Songs accompanying the ritual are performed by dancers in the language of southern Kashubians. Typical instruments of this region are a devil’s violin, burczybas. The entire show, including costumes, was consulted with the indigenous people of Kashubia.
The cult of St. Barbara was active in Silesia in the period of ore mining, which is older than coal mining. On 4 December, there was usually a ceremonial appointment of older loaders as hewers, or “foreman appointment”. The period of the preparation of a candidate to become a hewer was 2-7 years. The list of people who would get the “appointment” honour was established long before the mining feast. It was proposed to the mine management by a steiger (mining foreman). On St. Barbara’s Day, all the miners dressed in ceremonial costumes, gathered in the mine square and, with their own orchestra, went to church for mass.
An additional button was attached to the collar of a freshly qualified hewer and he was girded with a smock. The celebration ended with a meal. Women were not allowed to participate in Barbórka celebrations. The miner’s wife did not have access to her husband’s workplace. It was believed that a married woman working in the mine would give birth to crippled children. Girls working in the mine stopped working after getting married.
The scenic picture presented by the ensemble is therefore clearly divided into the so-called Barbórka and the part presenting various dances and songs of Upper Silesia, with the use of the Rozbark-Bytom costume.

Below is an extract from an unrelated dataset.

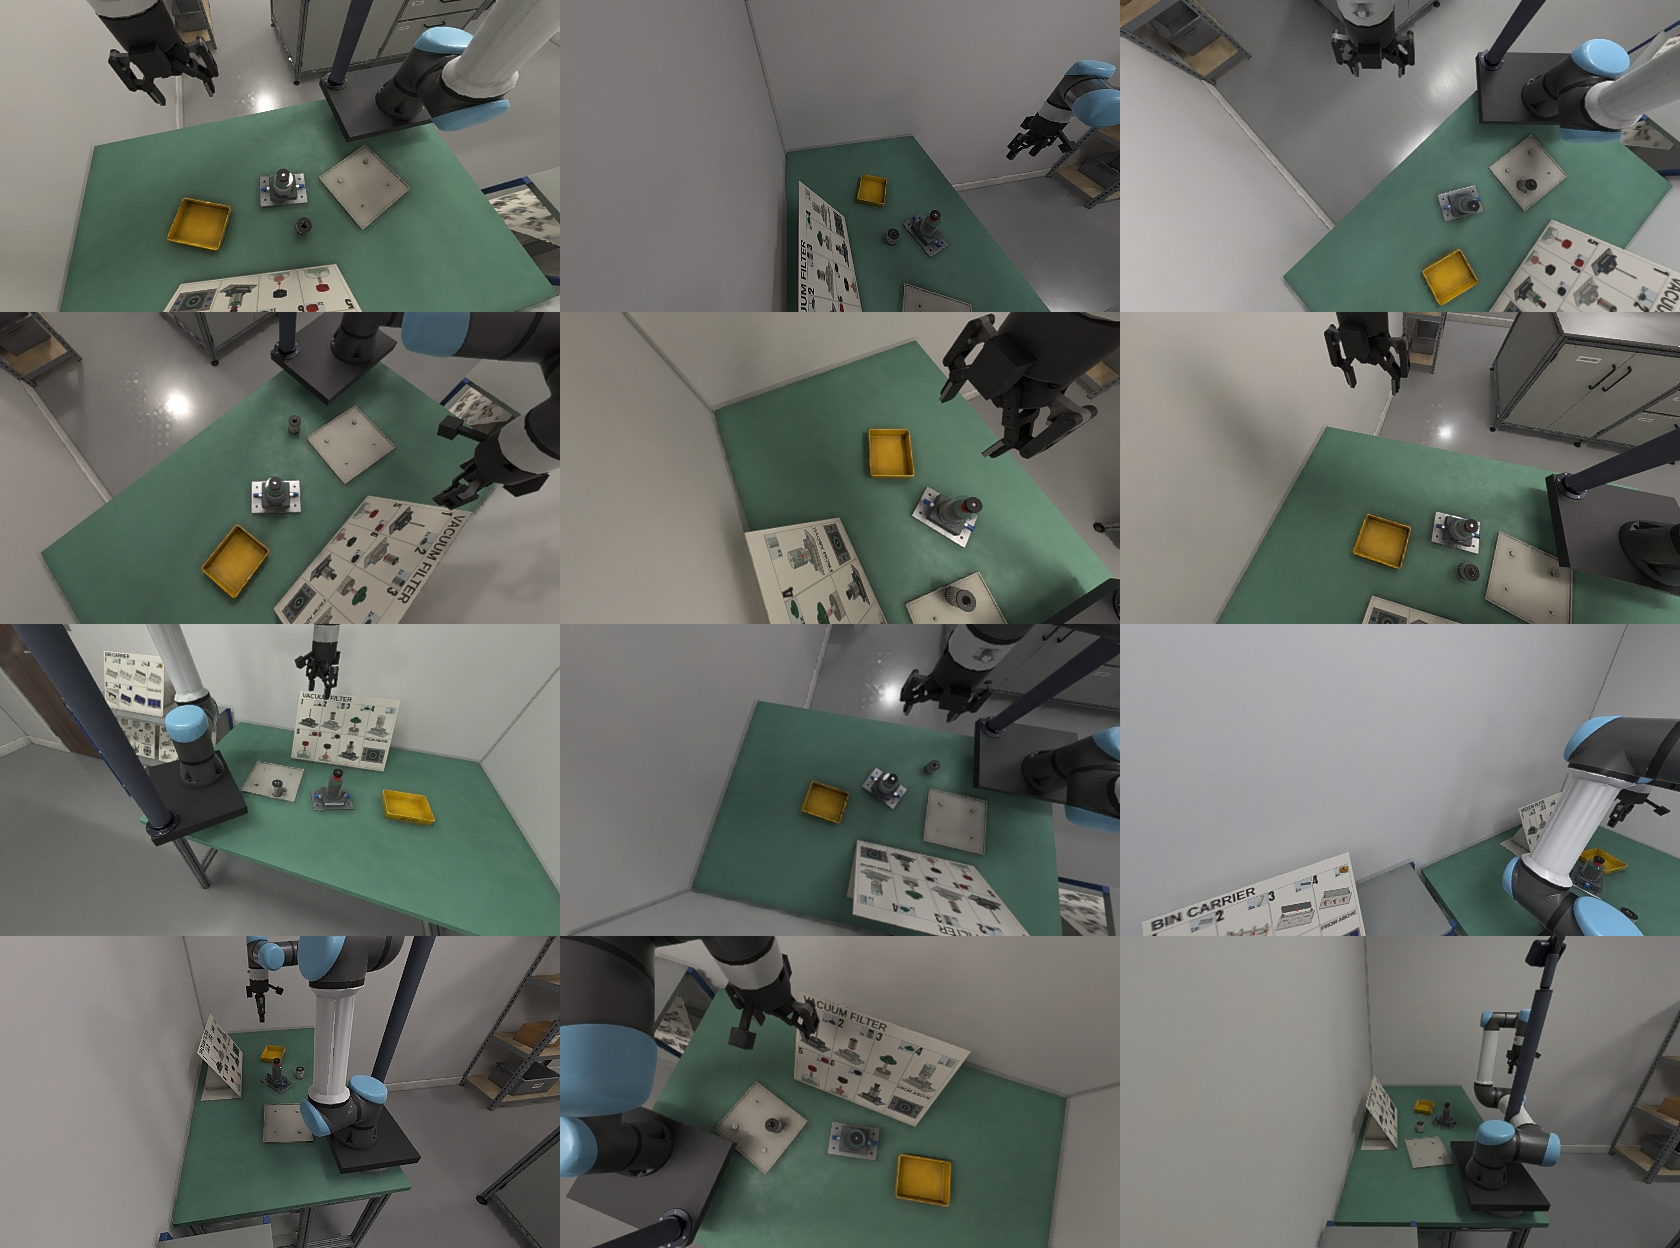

Upper Silesian dance folklore is characterized by a great variety of dance forms:
– single-pair dances (swirling, rotating, with elements of fun games, clapping and kneeling, imitating craftsmen, etc.),
– group dances with a specific spatial aspect (Polonaise, Kokotek, Ułan, Lipka, Mietlorz),
– triple dances (1 boy, 2 girls): Błogosławiony (Blessed), Druciorz (Wire maker) and the most popular Trojak (Threesome), that is, “Zasiali górale…”.
The custom has been preserved until today. It comes from the period when aurochs, dangerous animals, inhabited Polish forests. The main character is turoń – a boy dressed in a sheepskin coat or covered with a blanket, holding an auroch’s head on a stick in his hand. Turoń is led by a Gypsy on a chain. In addition, the participants are Dziad (Old man), Baba (Old woman), Żyd (Jew), and music performed mostly by two violins, a clarinet and bass. After arriving at the farmyard, the masqueraders sing or recite appropriate, humorous texts to receive donations (cheese, eggs, bread, sausage or money). Music is being played, turoń is dancing, playing tricks, jumping on stools, scaring girls, etc.
Turoń, tired of these fun games, falls to the ground and pretends to be dead. Everybody moans and feels sorry for the animal, trying to save it by pouring swill into the mouth and blowing wind under the tail. Finally, turoń gets up and everyone is happy. Dancing and singing start again. The boys are running for the girls, merry music is being played, the dancers shout and stamp their feet to the music. Often, they sing humorous texts composed on the spot. Sometimes, the masqueraders, having had a good time and having played tricks in one cottage, visit successive houses one by one. Both young and old have fun throughout the village all night long.
The scenic picture shows the invention and dynamics of the custom, the character of the region, and the fully festive folk costume of Sącz Lachs – the most richly ornamented costume in Poland.
We usually associate autumn with long, rainy days, autumn blues and cold, and long evenings at home. Meanwhile, for our ancestors, the autumn period was extremely busy and abounded in various challenges. People made every effort to prepare and secure themselves as well as possible for the coming winter.
It all began working together in the field. Villagers would go together to dig potatoes, rub and squeeze flax and wool from which linen was woven for the winter. Each such meeting was accompanied by cheerful chats and songs. Perhaps that is why our ancestors did not shy away from hard work. Particularly long autumn evenings were devoted to preparing winter supplies and tearing feathers.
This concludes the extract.